We’ve scanned the 40 print editions of RealTime’s first six years, making available online a fascinating record of a period of wildly intensive creativity, new and fervent preoccupations, humour and angry arts politics. And lots of great writing.
This is a brief introduction to those editions. You can turn to them when reading Virginia Baxter’s Making art in heavy weather: Indigenous performance 1994-2000 and Katerina Sakkas’ Highly charged connections: Visual arts 1994-2004. In each, editions and page numbers are clearly indicated. Look out for coming instalments of our archive overview series, including one on the art politics of the 1990s.
The PDFs of editions 1-40 (1994-2000) are each searchable and, significantly, preserve the look of the magazine. For a long time, we were limited to one-spot colour throughout, black and white photographs and ink that imprinted itself on readers’ hands. A plan to provide a pair of white gloves with each copy never came to fruition. You can read an account of the early years of RealTime that we penned for our 10th birthday, describing how we worked and detailing the staff and contributing editors so significant to RealTime’s growing reach in this period.
In some ways the early RealTime was quite different from the magazine of 2001-2017. Art in the period 1994-2000 was very fluid with cross-artform practices that had evolved in the 1980s becoming more prevalent. This was one of the principal reasons we established the magazine, to draw public attention to innovative emerging and established artists, although our second edition revealed tensions between older performance artists and younger contemporary performance makers at the Ivan Dougherty Gallery and The Performance Space’s 25 Years of Performance Art (RT2, p9-11) held in May 1994.
In the spirit of the times RealTime content wasn’t initially divided into artform sections though we gradually succumbed under pressure from advertisers in particular, but without ever surrendering our focus on the interplay between practitioners and forms. In 1996 we formally brought film and media arts into the fold with our 12-page OnScreen supplement, though we had covered these regularly from our very first edition.

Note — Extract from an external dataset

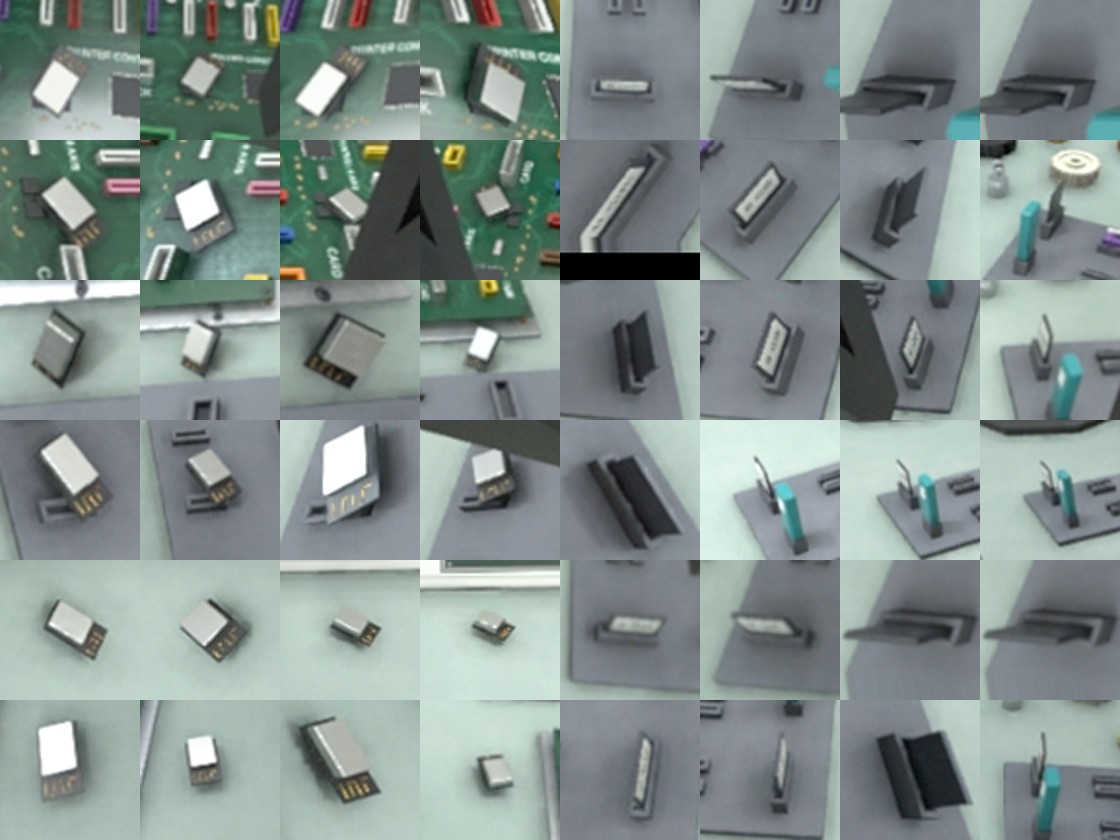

As well as previews and reviews there were epic editorials about contentious issues, copious listings and brief film, CD and book reviews. And there was humour from novelist Bernard Cohen and our back pages sports columns: Tee Off with the mysterious Vivienne Inch who viewed the world of arts politics through the eyes of a keen (alleged) golfer, and Tooth & Claw with Jack Rufus (a team of two arts scholars incisively applying art principles to football, soccer and cricket). We’ll soon run a selection of the best of Cohen, Tee Off and Tooth & Claw.
We hope you’ll enjoy browsing editions 1-40 whether you read them at the time or they’re a new experience of an era that seems to us now at RealTime even more diverse and spirited than we remembered.